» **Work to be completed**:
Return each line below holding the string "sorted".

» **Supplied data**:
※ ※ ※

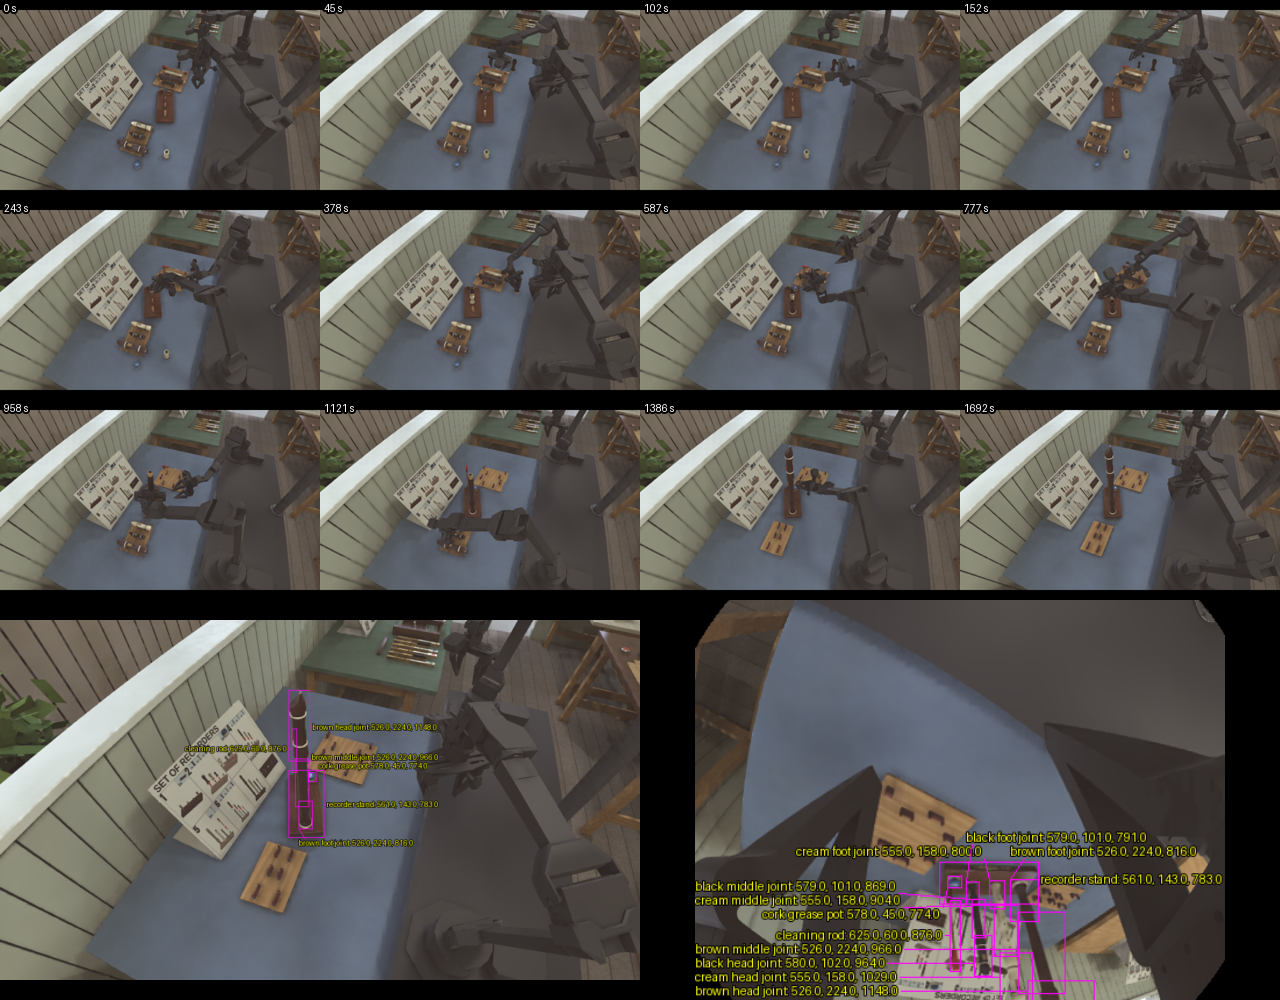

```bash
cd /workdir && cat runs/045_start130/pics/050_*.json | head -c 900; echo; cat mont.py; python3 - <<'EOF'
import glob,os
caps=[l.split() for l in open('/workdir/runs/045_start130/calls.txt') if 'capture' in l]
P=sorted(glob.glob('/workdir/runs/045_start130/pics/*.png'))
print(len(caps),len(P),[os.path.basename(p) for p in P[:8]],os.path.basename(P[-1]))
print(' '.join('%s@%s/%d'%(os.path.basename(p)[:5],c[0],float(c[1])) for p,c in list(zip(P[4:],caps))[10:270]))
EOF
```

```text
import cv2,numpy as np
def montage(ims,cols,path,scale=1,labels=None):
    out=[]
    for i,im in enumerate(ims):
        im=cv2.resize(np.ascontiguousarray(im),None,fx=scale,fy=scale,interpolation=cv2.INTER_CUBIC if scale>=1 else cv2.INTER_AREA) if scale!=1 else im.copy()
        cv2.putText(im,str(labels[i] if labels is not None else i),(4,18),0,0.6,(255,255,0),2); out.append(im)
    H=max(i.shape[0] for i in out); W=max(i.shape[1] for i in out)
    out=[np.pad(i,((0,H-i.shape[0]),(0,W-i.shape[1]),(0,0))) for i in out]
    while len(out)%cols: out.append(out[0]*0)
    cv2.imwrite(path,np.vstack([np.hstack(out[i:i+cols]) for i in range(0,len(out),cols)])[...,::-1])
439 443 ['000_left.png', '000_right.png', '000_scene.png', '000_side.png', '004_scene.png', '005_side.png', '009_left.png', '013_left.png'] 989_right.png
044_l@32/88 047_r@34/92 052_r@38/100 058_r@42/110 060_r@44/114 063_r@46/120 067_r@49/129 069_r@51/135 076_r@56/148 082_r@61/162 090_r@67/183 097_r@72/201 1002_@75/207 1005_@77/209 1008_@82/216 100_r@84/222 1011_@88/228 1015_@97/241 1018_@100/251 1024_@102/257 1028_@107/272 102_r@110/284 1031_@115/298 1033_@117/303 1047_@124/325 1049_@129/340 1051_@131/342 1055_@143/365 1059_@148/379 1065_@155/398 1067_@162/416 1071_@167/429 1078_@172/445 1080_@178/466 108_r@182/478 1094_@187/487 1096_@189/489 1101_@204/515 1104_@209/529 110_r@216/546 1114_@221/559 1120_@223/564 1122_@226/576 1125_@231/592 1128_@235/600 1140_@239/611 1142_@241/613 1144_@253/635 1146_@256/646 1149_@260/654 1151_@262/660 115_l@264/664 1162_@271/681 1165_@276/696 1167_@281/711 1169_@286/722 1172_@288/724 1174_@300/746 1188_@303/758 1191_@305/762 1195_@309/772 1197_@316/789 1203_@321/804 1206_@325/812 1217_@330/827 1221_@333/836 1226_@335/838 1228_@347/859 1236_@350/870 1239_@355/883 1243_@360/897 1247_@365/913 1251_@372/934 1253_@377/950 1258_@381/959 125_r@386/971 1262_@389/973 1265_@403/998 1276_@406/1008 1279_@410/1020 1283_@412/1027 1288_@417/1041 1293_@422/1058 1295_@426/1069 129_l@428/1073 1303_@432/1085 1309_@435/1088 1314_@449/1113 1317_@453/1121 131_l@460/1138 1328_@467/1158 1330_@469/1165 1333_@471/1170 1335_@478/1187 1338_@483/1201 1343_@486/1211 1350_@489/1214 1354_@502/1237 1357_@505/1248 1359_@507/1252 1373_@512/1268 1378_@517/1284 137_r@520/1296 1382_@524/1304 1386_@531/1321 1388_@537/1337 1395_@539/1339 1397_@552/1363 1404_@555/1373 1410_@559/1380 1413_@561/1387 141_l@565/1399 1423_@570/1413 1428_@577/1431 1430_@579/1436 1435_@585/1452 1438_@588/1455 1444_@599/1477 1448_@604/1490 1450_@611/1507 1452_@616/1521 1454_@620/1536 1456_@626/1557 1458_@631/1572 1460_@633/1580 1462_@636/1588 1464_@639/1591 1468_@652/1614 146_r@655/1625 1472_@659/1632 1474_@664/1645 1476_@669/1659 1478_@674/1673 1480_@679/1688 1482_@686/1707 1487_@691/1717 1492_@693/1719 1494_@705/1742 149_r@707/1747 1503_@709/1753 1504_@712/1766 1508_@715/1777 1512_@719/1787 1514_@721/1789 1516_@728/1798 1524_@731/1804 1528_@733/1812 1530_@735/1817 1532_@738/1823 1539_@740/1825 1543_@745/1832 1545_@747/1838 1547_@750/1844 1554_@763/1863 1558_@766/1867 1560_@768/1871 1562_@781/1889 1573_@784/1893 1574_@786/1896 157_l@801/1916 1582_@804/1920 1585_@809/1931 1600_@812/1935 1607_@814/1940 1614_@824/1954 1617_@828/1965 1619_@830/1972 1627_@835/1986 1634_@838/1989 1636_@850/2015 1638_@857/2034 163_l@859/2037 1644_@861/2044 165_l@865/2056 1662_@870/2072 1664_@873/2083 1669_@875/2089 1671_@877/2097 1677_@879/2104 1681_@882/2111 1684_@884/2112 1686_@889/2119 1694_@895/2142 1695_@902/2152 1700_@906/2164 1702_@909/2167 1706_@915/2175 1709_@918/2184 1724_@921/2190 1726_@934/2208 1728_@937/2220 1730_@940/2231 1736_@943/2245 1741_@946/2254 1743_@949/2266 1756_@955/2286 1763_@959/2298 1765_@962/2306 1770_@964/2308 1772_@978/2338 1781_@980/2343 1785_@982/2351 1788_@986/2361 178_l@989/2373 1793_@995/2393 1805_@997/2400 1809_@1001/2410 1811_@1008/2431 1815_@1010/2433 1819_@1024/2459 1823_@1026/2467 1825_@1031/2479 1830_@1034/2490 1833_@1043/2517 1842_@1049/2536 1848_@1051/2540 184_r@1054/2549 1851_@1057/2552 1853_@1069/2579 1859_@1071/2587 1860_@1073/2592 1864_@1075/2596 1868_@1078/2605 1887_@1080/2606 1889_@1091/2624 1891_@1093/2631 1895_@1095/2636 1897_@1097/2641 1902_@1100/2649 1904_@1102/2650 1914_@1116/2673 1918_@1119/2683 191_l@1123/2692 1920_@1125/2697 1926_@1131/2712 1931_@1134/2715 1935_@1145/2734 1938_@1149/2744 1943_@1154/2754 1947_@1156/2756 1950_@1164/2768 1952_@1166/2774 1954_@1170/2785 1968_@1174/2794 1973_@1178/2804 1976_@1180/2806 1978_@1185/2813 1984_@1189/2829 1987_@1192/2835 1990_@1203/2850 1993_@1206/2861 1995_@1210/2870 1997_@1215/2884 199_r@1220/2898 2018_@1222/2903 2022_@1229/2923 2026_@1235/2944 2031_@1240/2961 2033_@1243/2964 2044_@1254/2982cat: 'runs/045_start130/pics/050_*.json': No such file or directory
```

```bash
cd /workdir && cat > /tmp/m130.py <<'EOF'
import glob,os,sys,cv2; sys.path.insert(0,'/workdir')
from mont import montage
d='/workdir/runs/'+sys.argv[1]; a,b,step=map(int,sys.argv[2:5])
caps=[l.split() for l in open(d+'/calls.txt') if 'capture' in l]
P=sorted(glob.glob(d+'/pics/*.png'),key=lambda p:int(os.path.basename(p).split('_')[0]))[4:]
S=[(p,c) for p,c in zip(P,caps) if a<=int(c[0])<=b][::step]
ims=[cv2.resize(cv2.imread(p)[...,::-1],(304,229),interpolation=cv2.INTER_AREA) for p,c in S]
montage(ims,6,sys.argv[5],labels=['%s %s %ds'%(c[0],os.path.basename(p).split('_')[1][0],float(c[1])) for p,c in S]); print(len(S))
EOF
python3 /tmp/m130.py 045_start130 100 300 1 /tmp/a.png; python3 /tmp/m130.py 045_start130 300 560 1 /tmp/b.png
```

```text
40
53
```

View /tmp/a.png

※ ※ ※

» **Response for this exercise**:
P=sorted(glob.glob('/workdir/runs/045_start130/pics/*.png'))
P=sorted(glob.glob(d+'/pics/*.png'),key=lambda p:int(os.path.basename(p).split('_')[0]))[4:]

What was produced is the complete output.